DOSB-Präsident fordert Aufarbeitung nach EM-Aus

DOSB-Präsident fordert Aufarbeitung nach EM-Aus

Keine Kritik am Trainer, kein Einprügeln auf die Mannschaft: Nach dem Scheitern der deutschen Handballer bei der EM nahmen Vereins-Manager und Funktionäre die Liga und den Verband in die Pflicht.

„Der Deutsche Handballbund ist jetzt aufgefordert, in Kooperation mit der Liga zu überlegen, wie man den Neuaufbau startet. Die Liga muss sehen, welche Bedeutung der Erfolg der Nationalmannschaft auch für den Erfolg der Liga hat“, sagte der Präsident des Deutschen Olympischen Sportbundes, Thomas Bach, der Nachrichtenagentur dpa.

„Ein Land wie Deutschland muss den Anspruch haben, Olympiasieger im Handball zu werden. Da sehe ich auch die Manager der Bundesligisten in der Verantwortung“, pflichtete Manager Bob Hanning vom Bundesligisten Füchse Berlin bei. „Ohne eine starke Nationalmannschaft fehlt uns das Flaggschiff“, sagte er.

Dabei wird nun der Ruf nach Nachwuchsakteuren wieder laut, die früh eine Chance in der eigenen Liga bekommen. Richtig laut wird er aber immer nur dann, wenn der Erfolg ausbleibt. Denselben Prozess machte der Fußball vor allem nach dem kläglichen EM-Auftritt 2004 durch. Mittlerweile tummeln sich in der Bundesliga und auch im DFB-Team immer mehr Teenager.
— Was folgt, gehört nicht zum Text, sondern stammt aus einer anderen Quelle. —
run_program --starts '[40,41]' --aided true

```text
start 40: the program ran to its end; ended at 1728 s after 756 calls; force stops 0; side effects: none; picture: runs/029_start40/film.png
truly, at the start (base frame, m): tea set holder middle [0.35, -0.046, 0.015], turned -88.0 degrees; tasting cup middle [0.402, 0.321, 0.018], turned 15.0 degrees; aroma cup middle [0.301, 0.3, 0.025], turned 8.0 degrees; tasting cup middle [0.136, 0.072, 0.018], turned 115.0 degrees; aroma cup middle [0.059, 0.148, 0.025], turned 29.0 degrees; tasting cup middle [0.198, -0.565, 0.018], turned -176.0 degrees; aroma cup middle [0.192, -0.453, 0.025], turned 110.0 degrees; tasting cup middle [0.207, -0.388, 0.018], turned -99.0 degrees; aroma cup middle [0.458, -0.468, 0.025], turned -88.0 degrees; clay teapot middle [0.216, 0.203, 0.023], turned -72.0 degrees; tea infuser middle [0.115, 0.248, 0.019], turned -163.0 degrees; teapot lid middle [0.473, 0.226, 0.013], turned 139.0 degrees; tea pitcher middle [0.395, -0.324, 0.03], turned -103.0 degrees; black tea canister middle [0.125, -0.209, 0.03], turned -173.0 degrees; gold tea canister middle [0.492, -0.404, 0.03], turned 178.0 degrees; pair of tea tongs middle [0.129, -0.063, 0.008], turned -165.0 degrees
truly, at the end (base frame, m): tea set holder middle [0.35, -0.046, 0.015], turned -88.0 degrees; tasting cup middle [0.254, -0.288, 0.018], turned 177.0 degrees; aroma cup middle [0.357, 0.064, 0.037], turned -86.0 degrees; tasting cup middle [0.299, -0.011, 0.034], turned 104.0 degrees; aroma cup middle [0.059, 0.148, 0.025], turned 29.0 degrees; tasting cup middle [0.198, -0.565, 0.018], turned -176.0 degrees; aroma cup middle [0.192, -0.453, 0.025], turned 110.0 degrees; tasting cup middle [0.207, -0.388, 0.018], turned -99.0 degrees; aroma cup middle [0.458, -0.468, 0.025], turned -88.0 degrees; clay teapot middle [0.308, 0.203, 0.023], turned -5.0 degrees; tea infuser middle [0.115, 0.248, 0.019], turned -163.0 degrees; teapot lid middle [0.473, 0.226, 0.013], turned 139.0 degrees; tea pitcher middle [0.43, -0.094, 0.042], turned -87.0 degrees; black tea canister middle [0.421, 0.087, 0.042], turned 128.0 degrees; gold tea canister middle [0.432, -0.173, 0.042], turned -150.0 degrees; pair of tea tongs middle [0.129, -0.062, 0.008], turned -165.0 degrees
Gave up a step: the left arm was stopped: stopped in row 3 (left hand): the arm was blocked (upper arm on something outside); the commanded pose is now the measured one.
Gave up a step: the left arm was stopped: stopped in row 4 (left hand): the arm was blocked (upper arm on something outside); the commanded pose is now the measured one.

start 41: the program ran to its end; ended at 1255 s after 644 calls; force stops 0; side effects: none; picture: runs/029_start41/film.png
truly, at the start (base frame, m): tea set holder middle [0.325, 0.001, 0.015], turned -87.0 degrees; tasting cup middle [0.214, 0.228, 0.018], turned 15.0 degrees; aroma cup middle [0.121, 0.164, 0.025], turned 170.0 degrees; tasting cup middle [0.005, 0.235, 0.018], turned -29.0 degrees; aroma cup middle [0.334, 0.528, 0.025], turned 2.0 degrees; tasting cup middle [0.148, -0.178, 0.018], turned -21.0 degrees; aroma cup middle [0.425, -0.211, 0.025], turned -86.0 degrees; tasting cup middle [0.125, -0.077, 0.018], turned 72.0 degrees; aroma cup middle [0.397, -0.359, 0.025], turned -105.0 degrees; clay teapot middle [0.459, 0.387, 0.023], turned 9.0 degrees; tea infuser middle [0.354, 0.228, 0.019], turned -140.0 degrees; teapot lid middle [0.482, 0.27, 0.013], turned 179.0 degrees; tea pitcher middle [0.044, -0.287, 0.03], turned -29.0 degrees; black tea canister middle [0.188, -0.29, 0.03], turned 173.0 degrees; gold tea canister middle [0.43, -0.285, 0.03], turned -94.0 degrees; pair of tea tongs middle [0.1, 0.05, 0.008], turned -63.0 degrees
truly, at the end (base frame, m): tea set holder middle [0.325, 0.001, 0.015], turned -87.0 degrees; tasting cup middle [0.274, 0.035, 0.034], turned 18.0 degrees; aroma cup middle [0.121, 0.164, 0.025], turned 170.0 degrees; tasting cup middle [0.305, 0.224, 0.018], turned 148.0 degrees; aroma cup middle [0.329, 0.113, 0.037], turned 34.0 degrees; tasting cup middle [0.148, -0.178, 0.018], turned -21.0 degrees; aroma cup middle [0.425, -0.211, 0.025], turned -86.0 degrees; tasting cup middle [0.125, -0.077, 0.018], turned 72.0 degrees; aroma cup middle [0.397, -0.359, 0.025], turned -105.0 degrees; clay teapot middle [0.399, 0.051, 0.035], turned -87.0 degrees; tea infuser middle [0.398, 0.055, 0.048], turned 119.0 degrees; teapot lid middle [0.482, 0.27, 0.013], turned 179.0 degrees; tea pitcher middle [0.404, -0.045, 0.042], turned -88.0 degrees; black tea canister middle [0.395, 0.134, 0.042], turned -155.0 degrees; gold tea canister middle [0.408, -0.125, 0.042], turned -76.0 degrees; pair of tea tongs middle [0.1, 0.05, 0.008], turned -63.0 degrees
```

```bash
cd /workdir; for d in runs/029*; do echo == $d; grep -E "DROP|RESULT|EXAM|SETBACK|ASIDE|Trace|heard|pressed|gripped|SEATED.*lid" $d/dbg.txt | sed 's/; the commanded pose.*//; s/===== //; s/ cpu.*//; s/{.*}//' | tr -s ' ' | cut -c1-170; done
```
Er sei sich sehr sicher, „dass es das Bestreben der Clubs ist, junge Talente zu fördern und in die Nationalmannschaft zu bringen“, meinte Handball-Manager Axel Geerken vom VfL Gummersbach. „Es gibt aber zu wenige deutsche Talente, die sich schon, beispielsweise als 18-Jährige, in der Bundesliga durchsetzen“, so Geerkens Einschätzung. Ein gegenseitiges Werben um die Talente müsse man vermeiden. „Das würde sich auf die Preise niederschlagen.“

Die Nationalmannschaft holte bei der EM nicht mal einen Trostpreis. Olympia wird die Mannschaft von Trainer Martin Heuberger nur als Zuschauer verfolgen können. „Das tut natürlich weh, ganz bestimmt auch den Spielern, denn für jeden Sportler ist die Teilnahme an Olympischen Spielen das höchste Ziel“, sagte der Vizepräsident des Deutschen Handball-Bundes, Horst Bredemeier. Nach dem 32:33 gegen Polen und den Ergebnissen der anderen Teams waren das Halbfinale in Serbien sowie ein Platz in der Olympia-Qualifikation futsch.

„Aber so schlecht kann die Mannschaft nicht sein, sie hatte immerhin die Chance, diese beiden Ziele zu erreichen, so kurz vor der Vorschlussrunde“, sagte Gummersbachs Geerken. „Ich war vom Auftreten der Mannschaft überrascht. Ich hatte es mir viel schlimmer vorgestellt“, verriet Kollege Hanning und fand wie die meisten nur lobende Worte für Coach Heuberger: Dieser habe es geschafft, „eine Einheit zu formen“. „Ich hoffe wirklich, dass man ihn in Ruhe weiterarbeiten lässt. Martin ist genau der richtige Mann für diesen Job“, schrieb Manager Thorsten Storm von Rhein-Neckar Löwen in seiner Kolumne für die „Rhein-Neckar Zeitung“.

So weitergehen wie bisher, kann es aber auch nicht. Auf der einen Seite die beste Liga der Welt, auf der anderen eine für Olympia aussortierte Nationalmannschaft. Aber was tun? „Klar ist, wir müssen über Inhalte und Strukturen reden. Die Jugendarbeit in Deutschland ist auf einem hohen Level, aber das reicht nicht“, meinte Hanning.

Das System, „das wir über Jahre hatten“ müsse verändert werden: „In der Aufstellung der Nationalmannschaft und in der Struktur.“ Wie genau? Das will Hanning bei der nächsten Sitzung der Task Force verraten. Aufbauarbeit hat er in Berlin bereits geleistet. Einst rettete er die Füchse vor der Insolvenz, stieg mit ihnen in die Bundesliga auf und mischt nun sogar in der Champions League mit.